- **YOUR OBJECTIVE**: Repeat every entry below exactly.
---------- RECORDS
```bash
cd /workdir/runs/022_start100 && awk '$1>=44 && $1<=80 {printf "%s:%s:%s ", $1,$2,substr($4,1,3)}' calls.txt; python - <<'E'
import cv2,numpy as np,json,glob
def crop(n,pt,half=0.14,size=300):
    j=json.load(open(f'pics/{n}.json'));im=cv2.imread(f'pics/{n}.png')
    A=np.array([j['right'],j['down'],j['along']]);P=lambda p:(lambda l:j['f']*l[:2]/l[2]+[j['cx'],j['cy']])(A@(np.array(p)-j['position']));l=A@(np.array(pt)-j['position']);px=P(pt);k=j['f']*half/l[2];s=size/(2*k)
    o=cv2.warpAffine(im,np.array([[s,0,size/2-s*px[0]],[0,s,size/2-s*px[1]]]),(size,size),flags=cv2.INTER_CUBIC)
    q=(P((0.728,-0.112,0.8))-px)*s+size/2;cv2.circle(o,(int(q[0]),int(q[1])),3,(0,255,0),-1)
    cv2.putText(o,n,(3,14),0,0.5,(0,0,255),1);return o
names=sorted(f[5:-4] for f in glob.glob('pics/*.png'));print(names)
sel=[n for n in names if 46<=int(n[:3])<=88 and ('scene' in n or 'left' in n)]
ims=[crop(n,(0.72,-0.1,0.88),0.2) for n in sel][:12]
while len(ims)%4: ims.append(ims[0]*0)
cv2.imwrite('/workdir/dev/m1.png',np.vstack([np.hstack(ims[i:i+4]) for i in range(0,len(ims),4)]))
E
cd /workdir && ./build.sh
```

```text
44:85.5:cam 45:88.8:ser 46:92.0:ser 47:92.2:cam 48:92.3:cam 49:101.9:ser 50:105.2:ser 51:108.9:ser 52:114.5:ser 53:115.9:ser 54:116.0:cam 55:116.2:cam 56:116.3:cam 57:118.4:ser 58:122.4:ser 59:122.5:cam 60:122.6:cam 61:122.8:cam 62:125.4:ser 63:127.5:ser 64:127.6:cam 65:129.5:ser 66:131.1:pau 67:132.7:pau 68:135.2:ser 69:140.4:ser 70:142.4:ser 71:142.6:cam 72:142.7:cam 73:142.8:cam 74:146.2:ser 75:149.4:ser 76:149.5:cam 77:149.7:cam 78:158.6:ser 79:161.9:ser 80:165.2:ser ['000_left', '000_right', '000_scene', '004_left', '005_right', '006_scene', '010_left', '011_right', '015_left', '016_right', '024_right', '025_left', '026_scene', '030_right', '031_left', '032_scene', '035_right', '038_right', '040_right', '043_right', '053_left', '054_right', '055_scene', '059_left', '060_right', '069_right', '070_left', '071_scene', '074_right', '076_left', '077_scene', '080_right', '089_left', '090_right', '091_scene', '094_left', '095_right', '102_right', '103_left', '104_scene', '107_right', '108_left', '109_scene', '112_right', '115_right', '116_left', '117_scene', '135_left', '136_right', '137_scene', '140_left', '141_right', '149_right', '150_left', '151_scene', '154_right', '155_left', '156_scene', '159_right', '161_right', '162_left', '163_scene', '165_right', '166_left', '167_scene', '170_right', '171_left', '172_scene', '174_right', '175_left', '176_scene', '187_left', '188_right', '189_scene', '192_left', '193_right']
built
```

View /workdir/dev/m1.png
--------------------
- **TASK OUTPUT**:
```bash
cd /workdir/runs/022_start100 && awk '$1>=44 && $1<=80 {printf "%s:%s:%s ", $1,$2,substr($4,1,3)}' calls.txt; python - <<'E'
import cv2,numpy as np,json,glob
def crop(n,pt,half=0.14,size=300):
    j=json.load(open(f'pics/{n}.json'));im=cv2.imread(f'pics/{n}.png')
    A=np.array([j['right'],j['down'],j['along']]);P=lambda p:(lambda l:j['f']*l[:2]/l[2]+[j['cx'],j['cy']])(A@(np.array(p)-j['position']));l=A@(np.array(pt)-j['position']);px=P(pt);k=j['f']*half/l[2];s=size/(2*k)
    o=cv2.warpAffine(im,np.array([[s,0,size/2-s*px[0]],[0,s,size/2-s*px[1]]]),(size,size),flags=cv2.INTER_CUBIC)
    q=(P((0.728,-0.112,0.8))-px)*s+size/2;cv2.circle(o,(int(q[0]),int(q[1])),3,(0,255,0),-1)
    cv2.putText(o,n,(3,14),0,0.5,(0,0,255),1);return o
names=sorted(f[5:-4] for f in glob.glob('pics/*.png'));print(names)
sel=[n for n in names if 46<=int(n[:3])<=88 and ('scene' in n or 'left' in n)]
ims=[crop(n,(0.72,-0.1,0.88),0.2) for n in sel][:12]
while len(ims)%4: ims.append(ims[0]*0)
cv2.imwrite('/workdir/dev/m1.png',np.vstack([np.hstack(ims[i:i+4]) for i in range(0,len(ims),4)]))
E
cd /workdir && ./build.sh
```

```text
44:85.5:cam 45:88.8:ser 46:92.0:ser 47:92.2:cam 48:92.3:cam 49:101.9:ser 50:105.2:ser 51:108.9:ser 52:114.5:ser 53:115.9:ser 54:116.0:cam 55:116.2:cam 56:116.3:cam 57:118.4:ser 58:122.4:ser 59:122.5:cam 60:122.6:cam 61:122.8:cam 62:125.4:ser 63:127.5:ser 64:127.6:cam 65:129.5:ser 66:131.1:pau 67:132.7:pau 68:135.2:ser 69:140.4:ser 70:142.4:ser 71:142.6:cam 72:142.7:cam 73:142.8:cam 74:146.2:ser 75:149.4:ser 76:149.5:cam 77:149.7:cam 78:158.6:ser 79:161.9:ser 80:165.2:ser ['000_left', '000_right', '000_scene', '004_left', '005_right', '006_scene', '010_left', '011_right', '015_left', '016_right', '024_right', '025_left', '026_scene', '030_right', '031_left', '032_scene', '035_right', '038_right', '040_right', '043_right', '053_left', '054_right', '055_scene', '059_left', '060_right', '069_right', '070_left', '071_scene', '074_right', '076_left', '077_scene', '080_right', '089_left', '090_right', '091_scene', '094_left', '095_right', '102_right', '103_left', '104_scene', '107_right', '108_left', '109_scene', '112_right', '115_right', '116_left', '117_scene', '135_left', '136_right', '137_scene', '140_left', '141_right', '149_right', '150_left', '151_scene', '154_right', '155_left', '156_scene', '159_right', '161_right', '162_left', '163_scene', '165_right', '166_left', '167_scene', '170_right', '171_left', '172_scene', '174_right', '175_left', '176_scene', '187_left', '188_right', '189_scene', '192_left', '193_right']
built
```

View /workdir/dev/m1.png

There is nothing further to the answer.